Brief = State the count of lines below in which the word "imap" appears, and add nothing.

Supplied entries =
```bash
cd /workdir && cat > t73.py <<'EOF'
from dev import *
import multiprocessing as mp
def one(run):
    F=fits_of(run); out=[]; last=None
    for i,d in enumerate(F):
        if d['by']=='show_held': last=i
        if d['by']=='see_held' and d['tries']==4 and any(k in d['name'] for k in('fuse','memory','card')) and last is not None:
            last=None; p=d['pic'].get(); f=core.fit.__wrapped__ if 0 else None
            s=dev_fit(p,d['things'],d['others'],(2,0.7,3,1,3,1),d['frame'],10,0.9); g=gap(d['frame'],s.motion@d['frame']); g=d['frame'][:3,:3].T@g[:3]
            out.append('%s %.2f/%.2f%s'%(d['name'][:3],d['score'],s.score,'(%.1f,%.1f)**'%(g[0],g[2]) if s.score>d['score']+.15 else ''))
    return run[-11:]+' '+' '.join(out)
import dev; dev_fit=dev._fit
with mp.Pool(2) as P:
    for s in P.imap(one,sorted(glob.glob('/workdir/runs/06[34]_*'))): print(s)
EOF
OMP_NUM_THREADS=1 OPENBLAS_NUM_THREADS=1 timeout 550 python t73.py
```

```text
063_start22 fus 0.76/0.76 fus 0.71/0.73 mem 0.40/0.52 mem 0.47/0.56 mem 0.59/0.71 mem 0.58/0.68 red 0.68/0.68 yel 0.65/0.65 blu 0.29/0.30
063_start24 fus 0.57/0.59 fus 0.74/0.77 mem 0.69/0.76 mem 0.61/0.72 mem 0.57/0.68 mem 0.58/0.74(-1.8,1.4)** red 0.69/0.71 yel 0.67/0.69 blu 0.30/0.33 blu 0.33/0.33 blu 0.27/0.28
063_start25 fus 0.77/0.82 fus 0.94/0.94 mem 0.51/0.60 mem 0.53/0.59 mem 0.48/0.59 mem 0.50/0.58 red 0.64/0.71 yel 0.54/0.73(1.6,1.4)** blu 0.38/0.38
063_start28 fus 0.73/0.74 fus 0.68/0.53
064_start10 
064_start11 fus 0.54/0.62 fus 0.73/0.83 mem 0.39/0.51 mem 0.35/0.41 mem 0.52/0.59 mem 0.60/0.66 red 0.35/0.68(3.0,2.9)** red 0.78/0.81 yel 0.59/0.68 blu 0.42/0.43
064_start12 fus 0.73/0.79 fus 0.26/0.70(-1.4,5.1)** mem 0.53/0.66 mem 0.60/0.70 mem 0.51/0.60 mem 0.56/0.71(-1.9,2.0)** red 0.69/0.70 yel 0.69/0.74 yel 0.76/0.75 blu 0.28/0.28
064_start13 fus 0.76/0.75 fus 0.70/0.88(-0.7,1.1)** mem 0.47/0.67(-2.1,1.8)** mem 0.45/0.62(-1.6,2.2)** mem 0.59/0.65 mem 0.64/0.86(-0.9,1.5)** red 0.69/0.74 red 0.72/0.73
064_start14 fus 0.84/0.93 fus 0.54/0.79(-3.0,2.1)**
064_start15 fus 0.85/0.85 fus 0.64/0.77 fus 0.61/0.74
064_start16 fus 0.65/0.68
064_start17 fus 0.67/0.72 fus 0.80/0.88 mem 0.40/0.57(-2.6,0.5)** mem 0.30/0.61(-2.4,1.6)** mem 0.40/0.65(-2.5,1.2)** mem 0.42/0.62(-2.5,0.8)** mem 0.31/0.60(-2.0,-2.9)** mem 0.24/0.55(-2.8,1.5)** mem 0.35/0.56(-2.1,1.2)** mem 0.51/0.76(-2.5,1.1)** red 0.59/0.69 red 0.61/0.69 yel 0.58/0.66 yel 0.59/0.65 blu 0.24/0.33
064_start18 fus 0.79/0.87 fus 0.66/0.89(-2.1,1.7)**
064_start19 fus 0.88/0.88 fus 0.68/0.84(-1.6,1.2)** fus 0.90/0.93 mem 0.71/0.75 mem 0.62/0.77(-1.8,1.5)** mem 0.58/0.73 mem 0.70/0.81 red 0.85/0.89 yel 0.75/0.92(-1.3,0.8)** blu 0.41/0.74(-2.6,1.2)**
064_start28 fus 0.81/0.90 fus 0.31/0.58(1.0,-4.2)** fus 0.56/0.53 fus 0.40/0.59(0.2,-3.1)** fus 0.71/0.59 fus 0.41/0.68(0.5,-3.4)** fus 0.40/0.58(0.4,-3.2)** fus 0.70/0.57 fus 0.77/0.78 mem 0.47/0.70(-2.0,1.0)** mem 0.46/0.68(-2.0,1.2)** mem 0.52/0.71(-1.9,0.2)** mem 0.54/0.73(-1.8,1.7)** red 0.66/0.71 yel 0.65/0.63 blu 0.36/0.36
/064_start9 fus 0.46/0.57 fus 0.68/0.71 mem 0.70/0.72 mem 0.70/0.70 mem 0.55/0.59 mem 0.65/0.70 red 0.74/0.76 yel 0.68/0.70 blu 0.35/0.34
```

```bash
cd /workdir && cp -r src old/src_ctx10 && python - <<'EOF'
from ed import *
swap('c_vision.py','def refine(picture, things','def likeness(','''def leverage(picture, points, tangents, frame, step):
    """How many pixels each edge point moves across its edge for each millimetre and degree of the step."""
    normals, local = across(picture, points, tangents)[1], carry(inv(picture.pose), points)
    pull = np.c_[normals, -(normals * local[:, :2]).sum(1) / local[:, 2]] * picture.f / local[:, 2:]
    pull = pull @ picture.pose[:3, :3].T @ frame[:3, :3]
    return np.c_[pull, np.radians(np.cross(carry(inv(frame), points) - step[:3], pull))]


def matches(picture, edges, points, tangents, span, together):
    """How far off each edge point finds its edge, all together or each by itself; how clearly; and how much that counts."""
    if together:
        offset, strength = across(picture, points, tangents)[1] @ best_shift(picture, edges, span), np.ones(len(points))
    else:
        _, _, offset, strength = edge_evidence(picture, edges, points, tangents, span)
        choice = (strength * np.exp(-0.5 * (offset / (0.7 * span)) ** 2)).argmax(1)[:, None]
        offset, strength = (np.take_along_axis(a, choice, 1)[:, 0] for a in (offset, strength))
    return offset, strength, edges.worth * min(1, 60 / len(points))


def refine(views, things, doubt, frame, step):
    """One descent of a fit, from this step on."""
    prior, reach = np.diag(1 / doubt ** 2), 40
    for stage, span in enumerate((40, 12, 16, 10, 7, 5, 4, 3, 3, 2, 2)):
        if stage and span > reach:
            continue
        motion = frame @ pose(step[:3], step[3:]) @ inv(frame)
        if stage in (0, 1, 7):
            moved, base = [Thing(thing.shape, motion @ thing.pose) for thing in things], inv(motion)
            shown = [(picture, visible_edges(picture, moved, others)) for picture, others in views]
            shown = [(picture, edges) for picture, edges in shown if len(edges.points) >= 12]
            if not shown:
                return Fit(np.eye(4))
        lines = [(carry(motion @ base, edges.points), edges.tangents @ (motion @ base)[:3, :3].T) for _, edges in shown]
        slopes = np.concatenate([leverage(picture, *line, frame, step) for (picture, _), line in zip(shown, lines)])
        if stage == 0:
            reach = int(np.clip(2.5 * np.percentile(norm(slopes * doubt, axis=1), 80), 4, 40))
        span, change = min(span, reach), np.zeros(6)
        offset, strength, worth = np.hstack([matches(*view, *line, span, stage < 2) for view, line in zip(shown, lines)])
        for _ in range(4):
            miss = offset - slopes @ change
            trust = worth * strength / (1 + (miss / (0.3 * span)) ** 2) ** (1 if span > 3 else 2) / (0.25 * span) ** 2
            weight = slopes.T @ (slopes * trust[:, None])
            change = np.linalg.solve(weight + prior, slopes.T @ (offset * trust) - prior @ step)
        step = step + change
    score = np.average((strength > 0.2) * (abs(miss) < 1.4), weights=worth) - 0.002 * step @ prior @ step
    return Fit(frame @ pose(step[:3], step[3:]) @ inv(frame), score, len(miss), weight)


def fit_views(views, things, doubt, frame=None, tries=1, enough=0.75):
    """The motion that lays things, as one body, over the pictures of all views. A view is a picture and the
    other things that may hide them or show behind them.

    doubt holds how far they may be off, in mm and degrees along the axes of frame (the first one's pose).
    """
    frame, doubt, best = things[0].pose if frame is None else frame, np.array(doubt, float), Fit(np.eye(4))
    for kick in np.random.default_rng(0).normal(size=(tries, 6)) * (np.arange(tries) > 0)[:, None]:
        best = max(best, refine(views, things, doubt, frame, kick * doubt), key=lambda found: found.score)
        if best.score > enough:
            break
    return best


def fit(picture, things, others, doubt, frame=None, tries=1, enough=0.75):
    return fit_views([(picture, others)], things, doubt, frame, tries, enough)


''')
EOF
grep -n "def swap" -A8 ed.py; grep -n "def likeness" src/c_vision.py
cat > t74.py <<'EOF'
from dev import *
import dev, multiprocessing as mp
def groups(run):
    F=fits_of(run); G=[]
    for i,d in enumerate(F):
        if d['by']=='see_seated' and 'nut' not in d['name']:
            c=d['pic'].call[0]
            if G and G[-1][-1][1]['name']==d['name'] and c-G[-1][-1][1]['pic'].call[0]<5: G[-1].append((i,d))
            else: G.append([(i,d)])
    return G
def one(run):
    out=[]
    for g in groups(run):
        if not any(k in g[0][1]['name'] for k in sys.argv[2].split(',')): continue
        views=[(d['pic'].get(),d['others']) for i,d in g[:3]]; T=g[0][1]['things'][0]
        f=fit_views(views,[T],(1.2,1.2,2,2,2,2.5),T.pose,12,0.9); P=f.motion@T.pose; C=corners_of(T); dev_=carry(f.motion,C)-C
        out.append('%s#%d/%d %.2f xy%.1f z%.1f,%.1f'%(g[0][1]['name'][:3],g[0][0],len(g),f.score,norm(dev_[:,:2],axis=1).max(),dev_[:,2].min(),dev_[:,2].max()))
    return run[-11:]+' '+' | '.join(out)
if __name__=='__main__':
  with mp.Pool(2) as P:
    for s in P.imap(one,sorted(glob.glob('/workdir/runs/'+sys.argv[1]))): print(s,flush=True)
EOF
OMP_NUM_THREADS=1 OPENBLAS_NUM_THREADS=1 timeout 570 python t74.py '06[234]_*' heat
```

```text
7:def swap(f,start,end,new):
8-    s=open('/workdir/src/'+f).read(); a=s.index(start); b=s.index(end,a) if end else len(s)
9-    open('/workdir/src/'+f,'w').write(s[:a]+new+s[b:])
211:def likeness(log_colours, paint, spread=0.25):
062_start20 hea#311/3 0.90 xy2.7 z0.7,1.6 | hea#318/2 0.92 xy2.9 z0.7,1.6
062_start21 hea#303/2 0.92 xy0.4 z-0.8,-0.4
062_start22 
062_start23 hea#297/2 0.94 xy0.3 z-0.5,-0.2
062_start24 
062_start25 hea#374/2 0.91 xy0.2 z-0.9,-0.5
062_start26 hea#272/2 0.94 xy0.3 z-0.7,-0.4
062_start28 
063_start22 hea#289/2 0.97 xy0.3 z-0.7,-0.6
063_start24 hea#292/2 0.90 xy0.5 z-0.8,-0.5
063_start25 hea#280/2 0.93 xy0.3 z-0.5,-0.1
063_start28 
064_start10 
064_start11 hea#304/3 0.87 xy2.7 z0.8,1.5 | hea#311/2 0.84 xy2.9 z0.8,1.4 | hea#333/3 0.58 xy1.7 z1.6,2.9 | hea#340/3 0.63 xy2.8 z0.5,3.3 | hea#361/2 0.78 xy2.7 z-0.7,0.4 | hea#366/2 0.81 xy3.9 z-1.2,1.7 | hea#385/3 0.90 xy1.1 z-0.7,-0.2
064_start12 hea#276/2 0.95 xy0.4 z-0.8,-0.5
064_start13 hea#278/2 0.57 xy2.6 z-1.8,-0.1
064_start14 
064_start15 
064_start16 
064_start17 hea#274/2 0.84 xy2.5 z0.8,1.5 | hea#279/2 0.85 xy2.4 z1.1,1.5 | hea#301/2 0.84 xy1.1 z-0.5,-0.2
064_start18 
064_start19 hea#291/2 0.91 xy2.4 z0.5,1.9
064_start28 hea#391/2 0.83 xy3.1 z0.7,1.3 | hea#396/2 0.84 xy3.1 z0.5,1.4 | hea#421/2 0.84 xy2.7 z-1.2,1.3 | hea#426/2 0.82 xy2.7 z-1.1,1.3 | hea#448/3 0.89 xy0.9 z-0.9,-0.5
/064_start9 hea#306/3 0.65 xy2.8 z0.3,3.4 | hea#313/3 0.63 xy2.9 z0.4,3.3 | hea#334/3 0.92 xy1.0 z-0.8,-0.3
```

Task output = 2